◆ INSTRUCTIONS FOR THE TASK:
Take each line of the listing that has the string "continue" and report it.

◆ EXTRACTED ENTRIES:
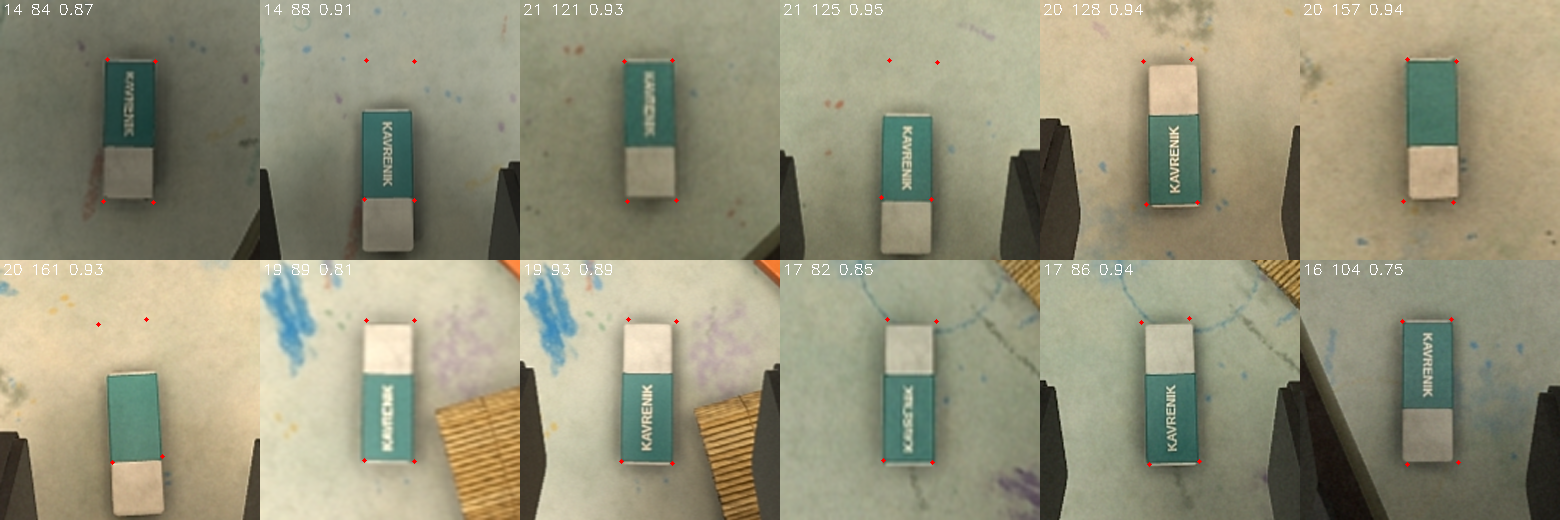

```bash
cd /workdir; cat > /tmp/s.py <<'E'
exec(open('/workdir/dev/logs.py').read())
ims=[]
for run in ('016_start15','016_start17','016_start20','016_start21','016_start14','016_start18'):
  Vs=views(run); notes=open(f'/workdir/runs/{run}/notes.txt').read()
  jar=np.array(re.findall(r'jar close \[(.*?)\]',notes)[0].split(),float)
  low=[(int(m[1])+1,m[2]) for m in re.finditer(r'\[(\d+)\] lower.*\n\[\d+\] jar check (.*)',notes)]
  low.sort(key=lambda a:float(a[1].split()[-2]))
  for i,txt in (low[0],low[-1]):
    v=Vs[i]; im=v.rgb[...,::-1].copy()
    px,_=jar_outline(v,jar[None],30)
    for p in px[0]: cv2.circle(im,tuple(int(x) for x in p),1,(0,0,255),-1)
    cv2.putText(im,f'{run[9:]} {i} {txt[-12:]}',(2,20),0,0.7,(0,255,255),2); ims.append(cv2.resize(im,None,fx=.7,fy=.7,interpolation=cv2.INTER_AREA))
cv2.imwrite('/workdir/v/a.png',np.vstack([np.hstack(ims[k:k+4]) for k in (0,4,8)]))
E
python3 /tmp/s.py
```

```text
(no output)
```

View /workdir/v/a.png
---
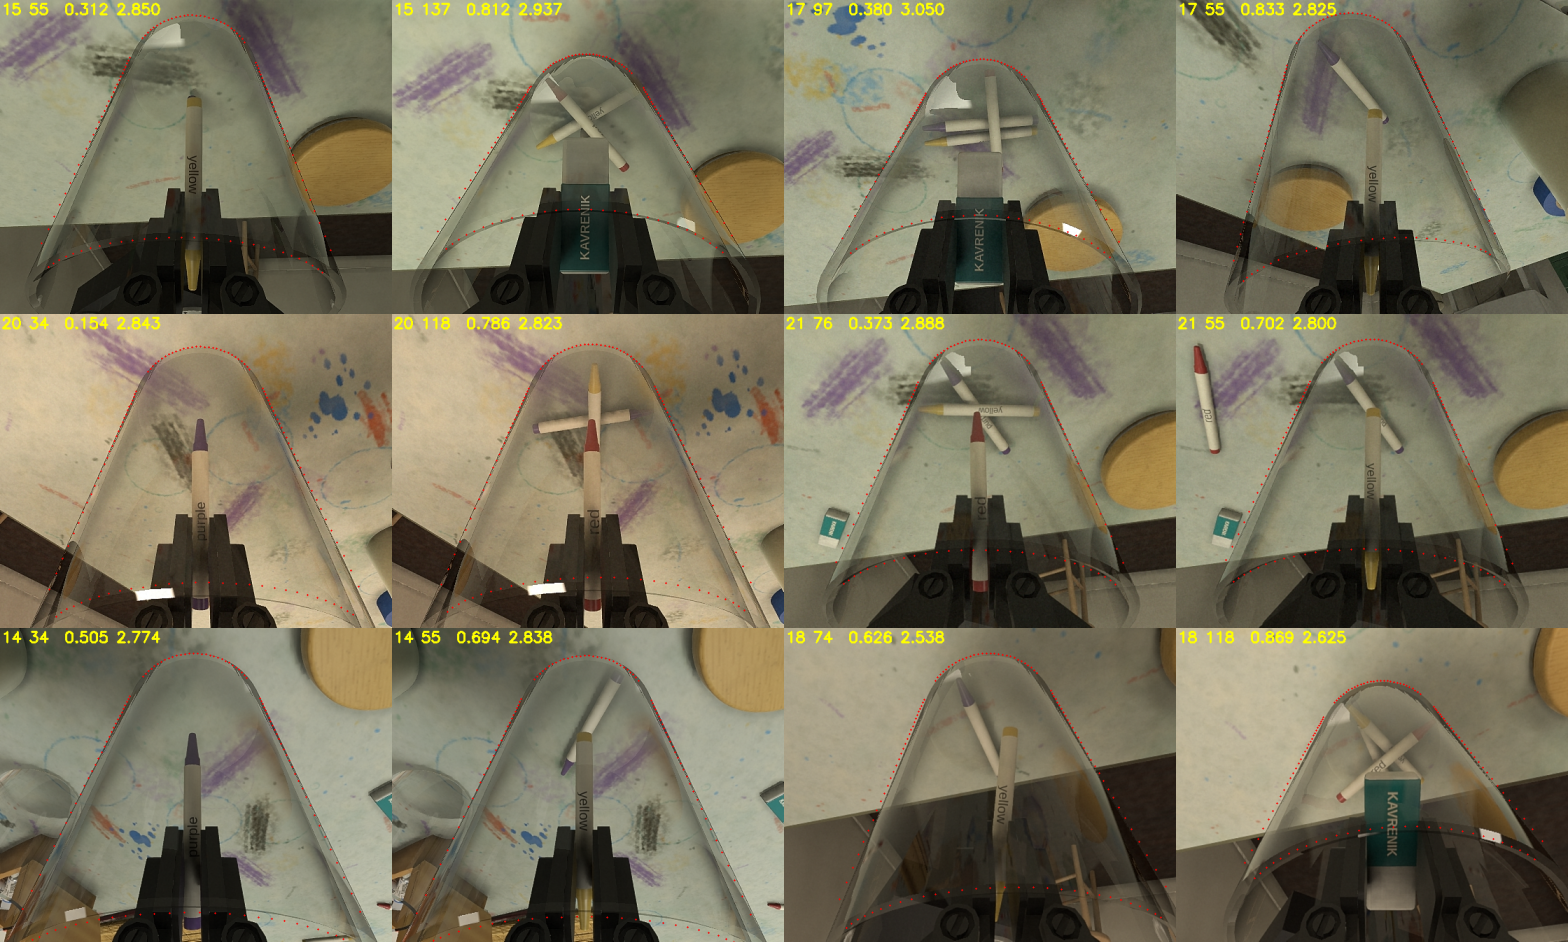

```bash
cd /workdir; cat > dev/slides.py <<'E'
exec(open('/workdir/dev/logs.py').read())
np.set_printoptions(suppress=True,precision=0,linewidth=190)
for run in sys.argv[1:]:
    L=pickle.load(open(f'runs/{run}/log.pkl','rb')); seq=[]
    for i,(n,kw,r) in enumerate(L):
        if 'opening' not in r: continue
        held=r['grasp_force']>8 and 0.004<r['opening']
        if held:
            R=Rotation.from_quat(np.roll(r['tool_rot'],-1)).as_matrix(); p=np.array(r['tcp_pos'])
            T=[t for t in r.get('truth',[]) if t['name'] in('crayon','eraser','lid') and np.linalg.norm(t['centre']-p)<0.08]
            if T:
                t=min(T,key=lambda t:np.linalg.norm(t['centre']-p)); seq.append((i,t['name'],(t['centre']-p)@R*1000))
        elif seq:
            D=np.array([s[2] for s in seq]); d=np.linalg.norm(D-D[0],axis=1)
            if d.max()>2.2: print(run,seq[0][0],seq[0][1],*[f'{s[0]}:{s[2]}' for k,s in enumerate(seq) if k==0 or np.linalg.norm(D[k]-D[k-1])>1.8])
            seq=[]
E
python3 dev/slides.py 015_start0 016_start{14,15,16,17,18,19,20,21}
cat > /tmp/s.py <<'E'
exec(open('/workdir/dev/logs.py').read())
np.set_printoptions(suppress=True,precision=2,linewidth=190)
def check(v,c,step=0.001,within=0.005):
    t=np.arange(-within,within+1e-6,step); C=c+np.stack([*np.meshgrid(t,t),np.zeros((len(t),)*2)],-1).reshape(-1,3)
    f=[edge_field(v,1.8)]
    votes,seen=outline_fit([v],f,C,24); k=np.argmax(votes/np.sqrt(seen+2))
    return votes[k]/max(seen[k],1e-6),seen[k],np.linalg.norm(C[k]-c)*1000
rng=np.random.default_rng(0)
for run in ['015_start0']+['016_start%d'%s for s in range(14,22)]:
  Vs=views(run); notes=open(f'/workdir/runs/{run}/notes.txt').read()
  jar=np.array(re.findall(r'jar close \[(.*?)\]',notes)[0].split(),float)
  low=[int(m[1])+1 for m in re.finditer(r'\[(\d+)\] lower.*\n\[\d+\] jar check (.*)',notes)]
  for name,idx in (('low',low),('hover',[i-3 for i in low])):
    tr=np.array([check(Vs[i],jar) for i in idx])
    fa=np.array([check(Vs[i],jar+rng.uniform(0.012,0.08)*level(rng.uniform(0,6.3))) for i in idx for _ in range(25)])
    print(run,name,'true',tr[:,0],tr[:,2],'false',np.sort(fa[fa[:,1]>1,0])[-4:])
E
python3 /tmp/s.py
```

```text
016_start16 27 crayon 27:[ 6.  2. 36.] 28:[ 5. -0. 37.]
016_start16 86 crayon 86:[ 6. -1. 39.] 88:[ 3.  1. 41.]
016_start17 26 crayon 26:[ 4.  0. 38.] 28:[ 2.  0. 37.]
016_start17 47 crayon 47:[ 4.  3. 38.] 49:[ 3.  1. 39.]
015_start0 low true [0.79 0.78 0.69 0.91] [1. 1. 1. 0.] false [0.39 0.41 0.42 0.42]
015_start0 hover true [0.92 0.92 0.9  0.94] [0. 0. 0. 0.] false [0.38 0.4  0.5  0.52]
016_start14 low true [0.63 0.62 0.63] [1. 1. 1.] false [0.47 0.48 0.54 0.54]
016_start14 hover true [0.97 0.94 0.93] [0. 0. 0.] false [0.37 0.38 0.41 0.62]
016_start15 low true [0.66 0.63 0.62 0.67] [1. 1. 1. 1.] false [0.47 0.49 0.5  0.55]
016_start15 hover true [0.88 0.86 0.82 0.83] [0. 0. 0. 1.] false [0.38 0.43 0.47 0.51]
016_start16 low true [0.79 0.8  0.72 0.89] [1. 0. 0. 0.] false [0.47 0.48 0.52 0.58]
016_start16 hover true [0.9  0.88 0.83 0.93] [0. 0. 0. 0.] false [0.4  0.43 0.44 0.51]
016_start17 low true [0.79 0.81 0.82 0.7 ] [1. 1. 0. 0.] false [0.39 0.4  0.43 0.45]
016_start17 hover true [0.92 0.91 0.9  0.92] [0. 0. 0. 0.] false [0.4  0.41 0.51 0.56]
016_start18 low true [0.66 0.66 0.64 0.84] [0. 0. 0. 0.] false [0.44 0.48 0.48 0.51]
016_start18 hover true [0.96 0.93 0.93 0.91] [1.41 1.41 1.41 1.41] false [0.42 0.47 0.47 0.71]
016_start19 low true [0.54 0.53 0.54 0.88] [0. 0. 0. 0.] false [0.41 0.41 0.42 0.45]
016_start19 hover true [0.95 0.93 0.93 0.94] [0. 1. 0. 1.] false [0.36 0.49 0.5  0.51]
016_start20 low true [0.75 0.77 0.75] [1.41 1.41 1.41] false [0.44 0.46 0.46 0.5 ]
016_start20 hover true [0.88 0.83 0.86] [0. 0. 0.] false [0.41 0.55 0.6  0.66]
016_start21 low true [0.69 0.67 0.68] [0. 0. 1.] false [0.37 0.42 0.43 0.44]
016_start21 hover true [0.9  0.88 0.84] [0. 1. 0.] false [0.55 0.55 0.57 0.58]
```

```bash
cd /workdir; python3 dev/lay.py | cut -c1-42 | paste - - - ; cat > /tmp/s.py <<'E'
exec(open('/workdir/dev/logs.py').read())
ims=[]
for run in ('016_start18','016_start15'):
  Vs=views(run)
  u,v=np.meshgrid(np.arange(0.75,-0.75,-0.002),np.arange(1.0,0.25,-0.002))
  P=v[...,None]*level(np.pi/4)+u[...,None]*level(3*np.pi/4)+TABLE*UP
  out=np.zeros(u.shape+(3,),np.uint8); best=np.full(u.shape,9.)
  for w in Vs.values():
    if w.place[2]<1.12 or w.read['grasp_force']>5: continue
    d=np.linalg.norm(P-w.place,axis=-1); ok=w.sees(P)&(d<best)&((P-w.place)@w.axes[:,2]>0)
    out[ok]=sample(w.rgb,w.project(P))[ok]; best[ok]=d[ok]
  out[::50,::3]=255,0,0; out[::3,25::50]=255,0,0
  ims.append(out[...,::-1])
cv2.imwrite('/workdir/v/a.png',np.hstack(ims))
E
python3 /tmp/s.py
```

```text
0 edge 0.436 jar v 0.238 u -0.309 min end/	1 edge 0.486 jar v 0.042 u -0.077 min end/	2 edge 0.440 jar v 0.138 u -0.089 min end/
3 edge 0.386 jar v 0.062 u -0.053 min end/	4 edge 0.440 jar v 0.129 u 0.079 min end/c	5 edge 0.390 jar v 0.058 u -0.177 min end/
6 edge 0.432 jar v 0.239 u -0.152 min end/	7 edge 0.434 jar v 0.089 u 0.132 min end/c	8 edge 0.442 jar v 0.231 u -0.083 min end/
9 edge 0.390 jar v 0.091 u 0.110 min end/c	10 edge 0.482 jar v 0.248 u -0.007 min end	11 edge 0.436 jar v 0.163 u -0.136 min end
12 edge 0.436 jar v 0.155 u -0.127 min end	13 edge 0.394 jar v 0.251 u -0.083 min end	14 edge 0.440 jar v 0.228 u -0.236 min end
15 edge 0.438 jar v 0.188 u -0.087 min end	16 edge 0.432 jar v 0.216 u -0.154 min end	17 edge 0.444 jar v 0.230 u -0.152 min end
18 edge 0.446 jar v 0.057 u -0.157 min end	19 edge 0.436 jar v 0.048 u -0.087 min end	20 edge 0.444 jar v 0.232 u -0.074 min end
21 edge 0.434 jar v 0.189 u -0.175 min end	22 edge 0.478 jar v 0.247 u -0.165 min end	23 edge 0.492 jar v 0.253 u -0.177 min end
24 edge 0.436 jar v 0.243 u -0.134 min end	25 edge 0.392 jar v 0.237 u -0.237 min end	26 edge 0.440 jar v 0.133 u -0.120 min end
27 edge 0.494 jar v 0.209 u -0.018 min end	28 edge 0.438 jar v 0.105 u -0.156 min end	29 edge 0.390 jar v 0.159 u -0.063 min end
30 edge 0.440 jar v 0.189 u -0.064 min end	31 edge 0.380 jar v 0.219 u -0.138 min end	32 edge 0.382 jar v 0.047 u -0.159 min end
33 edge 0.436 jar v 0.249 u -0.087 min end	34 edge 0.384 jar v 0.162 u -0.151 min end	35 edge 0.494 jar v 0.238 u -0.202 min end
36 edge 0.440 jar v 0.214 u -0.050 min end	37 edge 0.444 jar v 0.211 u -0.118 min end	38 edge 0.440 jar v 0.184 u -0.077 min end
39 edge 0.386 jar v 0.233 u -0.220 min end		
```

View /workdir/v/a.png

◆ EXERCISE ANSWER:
        if 'opening' not in r: continue
    if w.place[2]<1.12 or w.read['grasp_force']>5: continue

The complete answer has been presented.